3. Endpoints of Kolams must end with a “1.”

axy refers to the “a” value of the (x,y) coordinate of the tile, The rules are for all the valid tiles around it. They are Illustrated in fig(xi) below:

This is very similar to data communication in 4-bit computers where the bit values need to match to progress through making a Kolam. Fig(xii) shows a few examples of generated Kolams. Although this can be extended in any way following the given set of rules, maintaining some level of symmetry is part of the aesthetic of what makes up a Kolam. This generative method of computing Kolams across a space can have a lot of scope for understanding data and communication.

In computer architecture, 4-bit integers, or other data units are those that are 4 bits wide. Also, 4-bit CPU and ALU architectures are those that are based on registers, or data buses of that size. Memory addresses for 4-bit CPUs are generally much larger than 4-bit, such as 12-bit or more, while they could in theory be 8-bit. A group of four bits is also called a nibble and has 2⁴ = 16 possible values.
Some of the first microprocessors had a 4-bit word length and were developed around 1970. Traditional 4-bit computers are by now obsolete, while recent quantum computers are 4-bit, but also based on qubits, such as the IBM Q Experience. See also: Bit slicing#Bit-sliced quantum computers.

Chapter 4: Evaluation

We can see how we’ve used technology to approach and understand a traditional artform. In context it can first be used to value the contributions to mathematics and computing from marginalized groups. This attempt to understand Kolams and implement it with 2 different programming languages. One of the important key learnings we can take is to take a deep look into culture and traditional forms and their contributions.

The mathematical and scientific explanations would not only attract the young generation to practice the art but would also generate curiosity amongst scholars to preserve the tradition.

It is, however, difficult to distinguish the complexity of Kolam at glance. Creating a Kolam pattern is expected to be useful for activating/training the human brain. It is a wonder that a woman with no math knowledge (except counting) is able to draw any type of complex pattern without much effort. They show their perfection in geometrical presentation, symmetry, straight lines, curves etc., girls capture, encode, and decode the image in their memory with much clarity before reproducing it on the ground. Kolam can be called an “ethno-mathematical” activity.

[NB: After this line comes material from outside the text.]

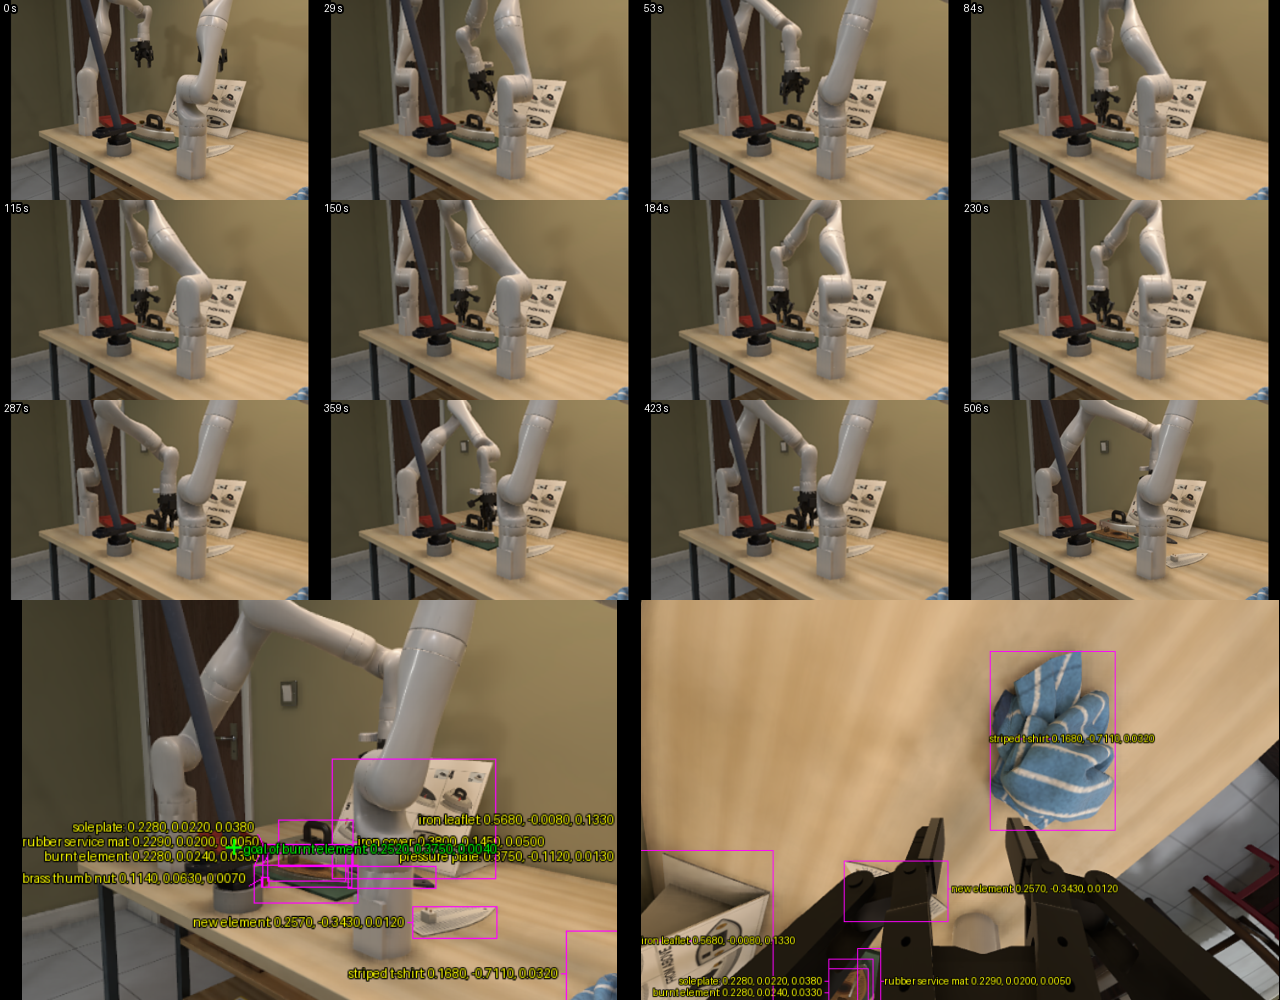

As computer scientists have tried to capture kolam figures with picture languages, they have highlighted the richness of the kolam structures and their algorithmic nature? In other words, the orderly, step-by-step way they are built. The languages do not necessarily replicate how the women of Tamil Nadu conceive of and draw the kolam figures. Nevertheless, they underscore the fact that the kolam, and particularly the families of kolam, are more than just a collection of individual pictures; systematic procedures and techniques unify them. The kolam tradition has also provided an unusual opportunity for the computer scientists. There may be no better way to examine an academic construct than to apply it to examples from a tradition and culture outside the one in which the construct arose. But in addition, the computer scientists sought to learn from the figure makers and integrated what they learned into the theory and practice of their own field. This recent phase in the history of the kolam tradition showcases how mathematical ideas can move beyond their traditional boundaries, interact with an academic endeavor, and in fact contribute to it.